We've had people trap them for us too - the going rate now seems to be 5/mole.  Make sure you get the bodies - there have been stories of several farmers paying for the same moles ;) and even some farmers paying repeatedly for the same moles!  (Cue my story about 'recycling' my milk teeth and the Tooth Fairy not twigging on...  :innocent:)

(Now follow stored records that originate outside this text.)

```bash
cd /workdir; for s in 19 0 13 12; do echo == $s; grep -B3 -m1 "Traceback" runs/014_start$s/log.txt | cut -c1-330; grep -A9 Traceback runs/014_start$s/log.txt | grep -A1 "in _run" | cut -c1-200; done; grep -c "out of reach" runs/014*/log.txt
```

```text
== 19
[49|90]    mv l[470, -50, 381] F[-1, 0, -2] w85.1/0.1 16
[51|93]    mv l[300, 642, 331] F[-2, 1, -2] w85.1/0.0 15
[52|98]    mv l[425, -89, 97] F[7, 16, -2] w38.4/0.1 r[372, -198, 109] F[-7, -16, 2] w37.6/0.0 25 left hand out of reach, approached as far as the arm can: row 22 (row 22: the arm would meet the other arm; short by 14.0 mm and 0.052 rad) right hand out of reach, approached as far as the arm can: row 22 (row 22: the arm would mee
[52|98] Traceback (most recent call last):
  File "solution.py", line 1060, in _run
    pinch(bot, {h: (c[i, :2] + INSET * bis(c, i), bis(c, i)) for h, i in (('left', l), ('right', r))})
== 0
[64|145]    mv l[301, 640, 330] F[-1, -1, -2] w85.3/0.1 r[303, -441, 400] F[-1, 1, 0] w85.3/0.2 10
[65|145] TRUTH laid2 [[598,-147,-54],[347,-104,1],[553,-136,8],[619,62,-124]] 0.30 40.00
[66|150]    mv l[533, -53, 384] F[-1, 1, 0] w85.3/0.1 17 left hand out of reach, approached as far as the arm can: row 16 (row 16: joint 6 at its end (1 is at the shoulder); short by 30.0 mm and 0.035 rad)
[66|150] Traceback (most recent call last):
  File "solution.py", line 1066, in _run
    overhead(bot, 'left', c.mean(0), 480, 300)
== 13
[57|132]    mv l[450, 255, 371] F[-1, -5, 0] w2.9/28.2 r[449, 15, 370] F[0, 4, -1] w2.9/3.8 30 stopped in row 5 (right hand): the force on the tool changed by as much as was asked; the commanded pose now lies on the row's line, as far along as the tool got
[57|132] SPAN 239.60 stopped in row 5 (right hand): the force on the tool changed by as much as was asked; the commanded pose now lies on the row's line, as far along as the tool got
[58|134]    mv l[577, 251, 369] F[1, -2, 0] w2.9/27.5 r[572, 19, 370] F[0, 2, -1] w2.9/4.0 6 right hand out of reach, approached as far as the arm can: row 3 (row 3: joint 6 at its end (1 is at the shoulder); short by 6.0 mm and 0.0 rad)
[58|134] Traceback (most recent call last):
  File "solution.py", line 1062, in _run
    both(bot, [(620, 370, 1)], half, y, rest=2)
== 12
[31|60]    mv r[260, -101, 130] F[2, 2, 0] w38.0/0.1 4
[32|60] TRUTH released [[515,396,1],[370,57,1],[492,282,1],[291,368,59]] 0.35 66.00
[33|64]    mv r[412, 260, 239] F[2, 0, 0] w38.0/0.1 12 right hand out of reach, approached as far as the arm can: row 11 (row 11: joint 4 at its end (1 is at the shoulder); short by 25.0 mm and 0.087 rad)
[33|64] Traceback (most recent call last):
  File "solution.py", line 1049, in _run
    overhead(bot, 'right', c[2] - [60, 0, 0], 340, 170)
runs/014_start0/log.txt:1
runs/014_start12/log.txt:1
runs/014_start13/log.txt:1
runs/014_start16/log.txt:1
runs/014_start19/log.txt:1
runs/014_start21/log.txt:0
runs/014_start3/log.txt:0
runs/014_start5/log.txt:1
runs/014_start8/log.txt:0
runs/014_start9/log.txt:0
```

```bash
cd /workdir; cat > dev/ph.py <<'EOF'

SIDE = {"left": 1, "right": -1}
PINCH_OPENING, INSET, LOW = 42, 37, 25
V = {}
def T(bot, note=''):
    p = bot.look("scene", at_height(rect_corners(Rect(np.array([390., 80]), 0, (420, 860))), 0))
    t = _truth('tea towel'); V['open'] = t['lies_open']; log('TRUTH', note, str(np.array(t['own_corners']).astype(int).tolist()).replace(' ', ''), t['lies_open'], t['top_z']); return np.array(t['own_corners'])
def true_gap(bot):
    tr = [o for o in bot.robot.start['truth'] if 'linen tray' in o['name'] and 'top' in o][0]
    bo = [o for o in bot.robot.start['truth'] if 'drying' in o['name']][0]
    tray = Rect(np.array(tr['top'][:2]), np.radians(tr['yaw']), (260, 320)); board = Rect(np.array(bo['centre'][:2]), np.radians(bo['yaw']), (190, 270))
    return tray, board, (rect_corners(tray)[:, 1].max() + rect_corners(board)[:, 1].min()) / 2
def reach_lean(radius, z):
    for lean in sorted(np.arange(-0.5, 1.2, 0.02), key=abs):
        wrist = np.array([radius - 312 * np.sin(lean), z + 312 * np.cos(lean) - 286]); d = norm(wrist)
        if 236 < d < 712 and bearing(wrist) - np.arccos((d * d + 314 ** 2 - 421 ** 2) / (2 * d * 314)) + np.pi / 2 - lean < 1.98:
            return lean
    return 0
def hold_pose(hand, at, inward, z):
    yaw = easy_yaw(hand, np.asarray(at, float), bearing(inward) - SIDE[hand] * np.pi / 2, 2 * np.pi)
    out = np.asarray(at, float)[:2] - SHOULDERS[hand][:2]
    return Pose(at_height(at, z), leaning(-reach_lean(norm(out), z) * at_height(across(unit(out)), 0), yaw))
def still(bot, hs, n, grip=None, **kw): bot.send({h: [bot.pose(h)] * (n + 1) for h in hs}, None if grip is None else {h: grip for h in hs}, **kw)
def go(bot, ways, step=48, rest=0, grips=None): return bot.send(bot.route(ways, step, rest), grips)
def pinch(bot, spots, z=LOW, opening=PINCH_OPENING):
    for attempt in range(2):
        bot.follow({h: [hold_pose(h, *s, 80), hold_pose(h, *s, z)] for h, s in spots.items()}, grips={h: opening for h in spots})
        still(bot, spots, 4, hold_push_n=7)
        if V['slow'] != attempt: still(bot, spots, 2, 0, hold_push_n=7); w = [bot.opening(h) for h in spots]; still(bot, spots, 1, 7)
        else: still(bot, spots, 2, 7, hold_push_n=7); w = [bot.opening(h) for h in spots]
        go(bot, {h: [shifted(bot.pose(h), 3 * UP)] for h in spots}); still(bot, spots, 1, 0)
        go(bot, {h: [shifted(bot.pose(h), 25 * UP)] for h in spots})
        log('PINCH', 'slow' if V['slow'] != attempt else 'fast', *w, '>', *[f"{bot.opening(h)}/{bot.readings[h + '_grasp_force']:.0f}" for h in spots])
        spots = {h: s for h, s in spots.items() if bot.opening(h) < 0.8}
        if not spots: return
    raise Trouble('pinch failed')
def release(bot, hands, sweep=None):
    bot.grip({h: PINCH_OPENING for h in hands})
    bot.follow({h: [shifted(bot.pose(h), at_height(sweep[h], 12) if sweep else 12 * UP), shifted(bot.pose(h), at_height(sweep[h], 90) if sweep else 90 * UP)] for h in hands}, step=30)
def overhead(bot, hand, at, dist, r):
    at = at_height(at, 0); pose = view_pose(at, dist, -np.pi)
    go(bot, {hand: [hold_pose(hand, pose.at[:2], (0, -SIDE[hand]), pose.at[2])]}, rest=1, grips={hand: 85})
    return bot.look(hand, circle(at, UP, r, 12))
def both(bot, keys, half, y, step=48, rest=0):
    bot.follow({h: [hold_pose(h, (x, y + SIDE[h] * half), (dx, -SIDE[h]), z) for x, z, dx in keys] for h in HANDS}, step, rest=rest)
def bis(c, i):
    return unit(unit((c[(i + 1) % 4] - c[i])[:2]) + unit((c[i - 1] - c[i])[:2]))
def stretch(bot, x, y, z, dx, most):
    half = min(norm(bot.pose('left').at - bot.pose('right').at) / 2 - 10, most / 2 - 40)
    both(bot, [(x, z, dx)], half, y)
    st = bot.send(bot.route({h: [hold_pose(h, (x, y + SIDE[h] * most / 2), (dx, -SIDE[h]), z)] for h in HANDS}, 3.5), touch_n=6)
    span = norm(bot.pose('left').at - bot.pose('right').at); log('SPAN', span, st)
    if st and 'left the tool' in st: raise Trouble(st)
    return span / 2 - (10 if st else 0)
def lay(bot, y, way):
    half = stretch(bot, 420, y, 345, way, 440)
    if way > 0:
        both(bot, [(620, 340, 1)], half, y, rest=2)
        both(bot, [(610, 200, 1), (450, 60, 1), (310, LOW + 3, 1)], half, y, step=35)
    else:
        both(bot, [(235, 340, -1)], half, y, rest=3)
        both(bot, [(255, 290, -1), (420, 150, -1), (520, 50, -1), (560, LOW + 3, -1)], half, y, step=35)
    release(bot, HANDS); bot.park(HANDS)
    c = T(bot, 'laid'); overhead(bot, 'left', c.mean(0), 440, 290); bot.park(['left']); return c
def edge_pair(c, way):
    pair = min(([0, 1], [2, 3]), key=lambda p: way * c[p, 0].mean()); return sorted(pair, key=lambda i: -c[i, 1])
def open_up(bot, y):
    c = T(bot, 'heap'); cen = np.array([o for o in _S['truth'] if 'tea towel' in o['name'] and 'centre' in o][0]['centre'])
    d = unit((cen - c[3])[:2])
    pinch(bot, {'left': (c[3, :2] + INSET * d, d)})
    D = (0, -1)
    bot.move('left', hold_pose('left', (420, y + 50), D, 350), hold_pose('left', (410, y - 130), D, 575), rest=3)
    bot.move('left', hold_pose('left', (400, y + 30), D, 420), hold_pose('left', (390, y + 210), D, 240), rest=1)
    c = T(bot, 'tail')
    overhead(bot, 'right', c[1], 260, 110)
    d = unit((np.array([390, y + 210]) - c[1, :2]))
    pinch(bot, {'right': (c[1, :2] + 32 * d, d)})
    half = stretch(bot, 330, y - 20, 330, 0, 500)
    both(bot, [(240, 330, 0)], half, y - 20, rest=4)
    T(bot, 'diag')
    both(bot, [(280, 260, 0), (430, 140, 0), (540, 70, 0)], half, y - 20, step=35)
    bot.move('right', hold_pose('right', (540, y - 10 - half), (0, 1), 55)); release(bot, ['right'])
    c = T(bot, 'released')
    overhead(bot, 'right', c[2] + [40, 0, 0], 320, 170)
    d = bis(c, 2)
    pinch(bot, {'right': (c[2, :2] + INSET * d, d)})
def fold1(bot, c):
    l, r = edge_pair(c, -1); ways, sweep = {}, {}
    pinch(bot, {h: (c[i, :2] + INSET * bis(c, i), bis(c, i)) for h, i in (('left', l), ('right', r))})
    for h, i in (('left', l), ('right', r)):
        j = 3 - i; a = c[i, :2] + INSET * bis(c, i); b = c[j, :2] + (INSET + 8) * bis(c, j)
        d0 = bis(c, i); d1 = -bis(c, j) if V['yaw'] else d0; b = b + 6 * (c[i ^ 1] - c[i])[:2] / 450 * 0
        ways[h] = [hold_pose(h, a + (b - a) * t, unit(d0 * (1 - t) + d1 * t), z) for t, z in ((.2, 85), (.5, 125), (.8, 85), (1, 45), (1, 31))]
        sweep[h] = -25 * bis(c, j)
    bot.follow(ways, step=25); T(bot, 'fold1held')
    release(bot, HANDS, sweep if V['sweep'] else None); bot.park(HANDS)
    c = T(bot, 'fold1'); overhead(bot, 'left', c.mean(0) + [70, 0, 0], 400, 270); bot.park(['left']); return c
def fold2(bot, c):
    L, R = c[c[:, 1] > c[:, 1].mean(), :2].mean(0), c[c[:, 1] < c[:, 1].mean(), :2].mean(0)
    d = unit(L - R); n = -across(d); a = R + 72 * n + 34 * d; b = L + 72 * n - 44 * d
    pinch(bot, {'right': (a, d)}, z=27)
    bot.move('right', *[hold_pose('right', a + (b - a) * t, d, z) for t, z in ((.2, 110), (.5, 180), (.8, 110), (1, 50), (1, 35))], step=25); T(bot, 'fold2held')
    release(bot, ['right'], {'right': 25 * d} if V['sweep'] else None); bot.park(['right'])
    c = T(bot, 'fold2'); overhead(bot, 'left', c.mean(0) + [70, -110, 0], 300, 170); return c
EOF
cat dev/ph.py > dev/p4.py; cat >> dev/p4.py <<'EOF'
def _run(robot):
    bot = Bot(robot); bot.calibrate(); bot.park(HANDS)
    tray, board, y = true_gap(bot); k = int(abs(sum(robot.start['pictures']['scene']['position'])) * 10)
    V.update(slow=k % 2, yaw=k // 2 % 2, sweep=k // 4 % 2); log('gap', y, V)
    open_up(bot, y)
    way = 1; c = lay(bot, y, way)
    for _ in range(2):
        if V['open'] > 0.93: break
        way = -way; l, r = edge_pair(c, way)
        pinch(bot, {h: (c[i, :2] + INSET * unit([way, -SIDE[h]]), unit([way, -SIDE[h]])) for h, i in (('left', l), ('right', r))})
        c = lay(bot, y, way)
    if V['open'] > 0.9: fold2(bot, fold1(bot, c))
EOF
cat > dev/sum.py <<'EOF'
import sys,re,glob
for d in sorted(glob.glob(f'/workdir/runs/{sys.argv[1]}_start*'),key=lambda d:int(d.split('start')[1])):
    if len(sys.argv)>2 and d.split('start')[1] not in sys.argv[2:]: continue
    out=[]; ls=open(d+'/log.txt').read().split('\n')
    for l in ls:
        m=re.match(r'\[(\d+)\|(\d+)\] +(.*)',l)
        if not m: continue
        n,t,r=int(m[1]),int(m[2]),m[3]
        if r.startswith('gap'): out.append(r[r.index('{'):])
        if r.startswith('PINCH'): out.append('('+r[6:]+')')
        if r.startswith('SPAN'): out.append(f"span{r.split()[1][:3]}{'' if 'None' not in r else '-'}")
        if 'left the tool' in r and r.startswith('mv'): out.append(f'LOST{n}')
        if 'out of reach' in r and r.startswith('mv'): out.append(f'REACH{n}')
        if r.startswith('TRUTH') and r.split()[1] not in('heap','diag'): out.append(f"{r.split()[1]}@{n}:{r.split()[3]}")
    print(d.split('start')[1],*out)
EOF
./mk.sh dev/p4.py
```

BH and I were talking about the moles the other day, and saying that if we eradicated them we'd probably have to pay someone to do some soil aeration... so they're a mixed blessing in a way.  But the biggest issues relate to the listeriosis risk - as FW says, lambs seem to love to lie on them and we are sure cause more problems with mucky eyes and inturned eyelids, some ewes even lamb onto them, and also, any humps of soil left as the grass begins to grow for cropping can end up in the silage or even the hay - and then you really do have a risk of listeriosis. 
Don't listen to the money men - they know the price of everything and the value of nothing

Live in a cohousing community with small farm for our own use.  Dairy cows (rearing their own calves for beef), pigs, sheep for meat and fleece, ducks and hens for eggs, veg and fruit growing

pgkevet

  • Joined Jul 2011
Re: Moles
« Reply #8 on: February 16, 2015, 04:34:34 pm »
Also lots moles... wetter soil with less frosty days.
I like moles, they drain/aerate my land.
You can get ultrasonic prob thingies that run on solar power supposedly useable to get moles to move - never tried them. As soon as fields are dry enough I'll just chain them.

FiB

  • Joined Sep 2011
  • Bala, North Wales
    • Facebook
Re: Moles
« Reply #9 on: February 16, 2015, 06:35:47 pm »
We are get more hill than grass in some fields. I also have a soft spot for them.... And also for me sheep, so feel duty bound to make an effort to keep on top of population. I trap a few (please to hear I save myself 5 each time!) it's not hard, but I wish there wasn't a need (I only do it because of what I have heard about soil bourn diseases :-(

Bionic

  • Joined Dec 2010
  • Talley, Carmarthenshire
Re: Moles
« Reply #10 on: February 16, 2015, 07:18:26 pm »
Can you make a pet of a mole?
Life is like a bowl of cherries, mostly yummy but some dodgy bits

SallyintNorth

  • Joined Feb 2011
  • Cornwall
  • Rarely short of an opinion but I mean well
    • Trelay Cohousing Community
Re: Moles
« Reply #11 on: February 16, 2015, 09:57:55 pm »
I forgot to say, I had a friend in Devon went into worm-farming on a field scale.  They found that the sonic deterrents really worked - but you did need a lot of them.  Whether it would be financially viable for stock pasture, I doubt, but it may be something people want to look into for veg plots etc.
Don't listen to the money men - they know the price of everything and the value of nothing

Live in a cohousing community with small farm for our own use.  Dairy cows (rearing their own calves for beef), pigs, sheep for meat and fleece, ducks and hens for eggs, veg and fruit growing

Penninehillbilly

  • Joined Sep 2011
  • West Yorks
Re: Moles
« Reply #12 on: February 16, 2015, 10:12:32 pm »
We bought some more mole traps on saturday (previous cheaper ones the 'spring' part snapped, decided it cheaper to pay more). Currently ashamed of the state of the fields, looks like a battle gound.  5! that's cheap, 10 at time here! heard tell of one farmer being stung for 70 moles!  70 x 10!

devonlady

  • Joined Aug 2014
Re: Moles
« Reply #13 on: February 17, 2015, 08:40:20 am »
We sold mole skins for 6d each (that's 6 old pence) when children (I wasn't always sentimental!) Though I recall it was always someone else did the trapping and skinning ;D

Caroline1

  • Joined Nov 2014
  • Cambridgeshire
Re: Moles
« Reply #14 on: February 17, 2015, 01:50:36 pm »
Glad I am not the only one having mole issues!